I'd like to tell you what I would have told Gödel. What I wanted to tell Gödel is the difference between what you get when you study the limits of mathematics the way Gödel did, using the paradox of the liar, and what I get using the Berry paradox instead.

What is the paradox of the liar? Well, the paradox of the liar is

``This statement is false!''
Why is this a paradox? What does ``false'' mean? Well, ``false'' means ``does not correspond to reality.'' This statement says that it is false. If that doesn't correspond to reality, it must mean that the statement is true, right? On the other hand, if the statement is true it means that what it says corresponds to reality. But what it says is that it is false. Therefore the statement must be false. So whether you assume that it's true or false, you must conclude the opposite! So this is the paradox of the liar.

Here is a version of the Berry paradox:

``the first positive integer that cannot be specified in less than a billion words''.
This is a phrase in English that specifies a particular positive integer. Which positive integer? Well, there are an infinity of positive integers, but at any given time there are only a finite number of words in English. Therefore, if you have a billion words, there's only going to be a finite number of expressions of any given finite length. But there's an infinite number of positive integers. Therefore most positive integers require more than a billion words to describe. So let's just take the first one. But wait a second. By definition this integer is supposed to take a billion words to specify, but I just specified it using much less than a billion words! That's the Berry paradox.

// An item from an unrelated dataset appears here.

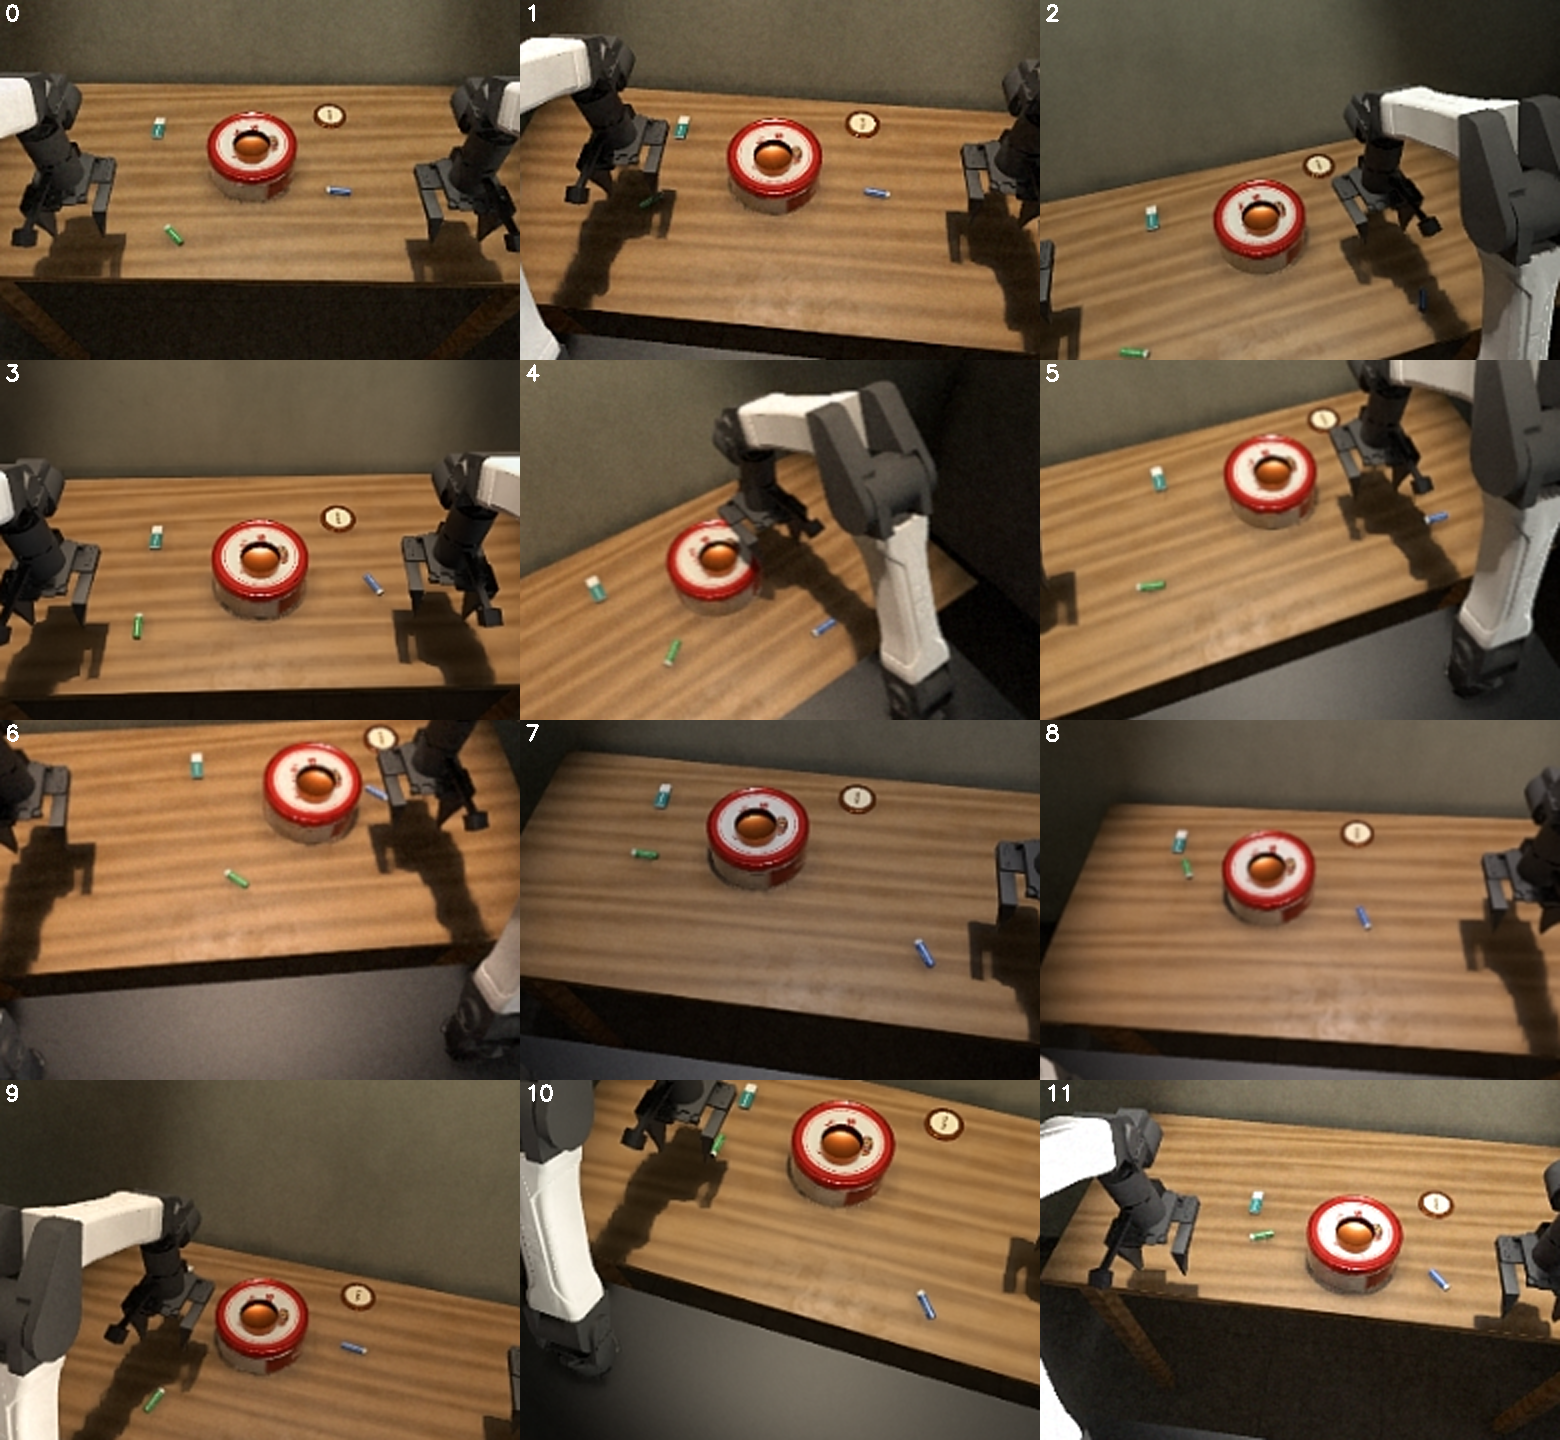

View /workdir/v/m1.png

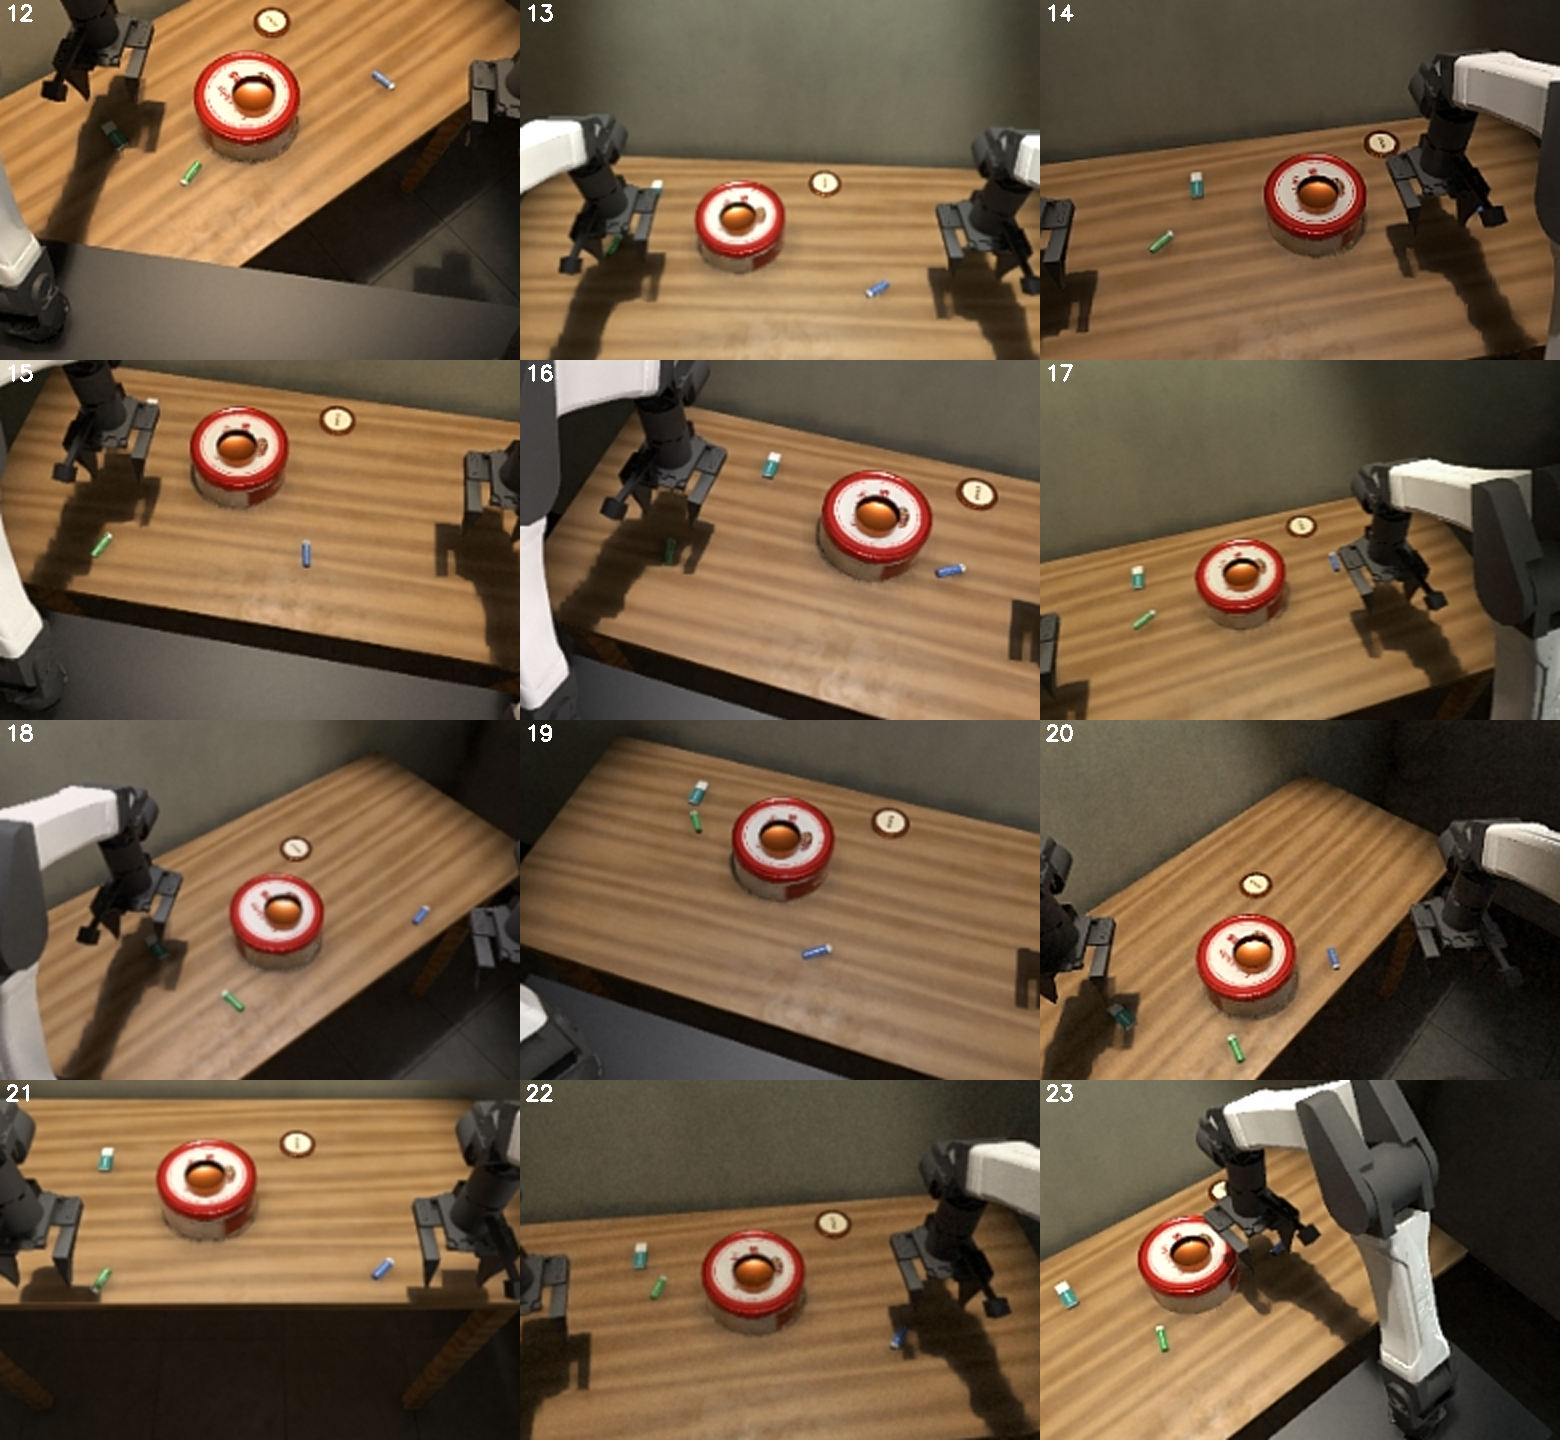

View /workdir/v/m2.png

What does one do with these paradoxes? Let's take a look again at the liar paradox:

``This statement is false!''
The first thing that Gödel does is to change it from ``This statement is false'' to ``This statement is unprovable'':
``This statement is unprovable!''
What do we mean by ``unprovable''?

In order to be able to show that mathematical reasoning has limits you've got to say very precisely what the axioms and methods of reasoning are that you have in mind. In other words, you have to specify how mathematics is done with mathematical precision so that it becomes a clear-cut question. Hilbert put it this way: The rules should be so clear, that if somebody gives you what they claim is a proof, there is a mechanical procedure that will check whether the proof is correct or not, whether it obeys the rules or not. This proof-checking algorithm is the heart of this notion of a completely formal axiomatic system.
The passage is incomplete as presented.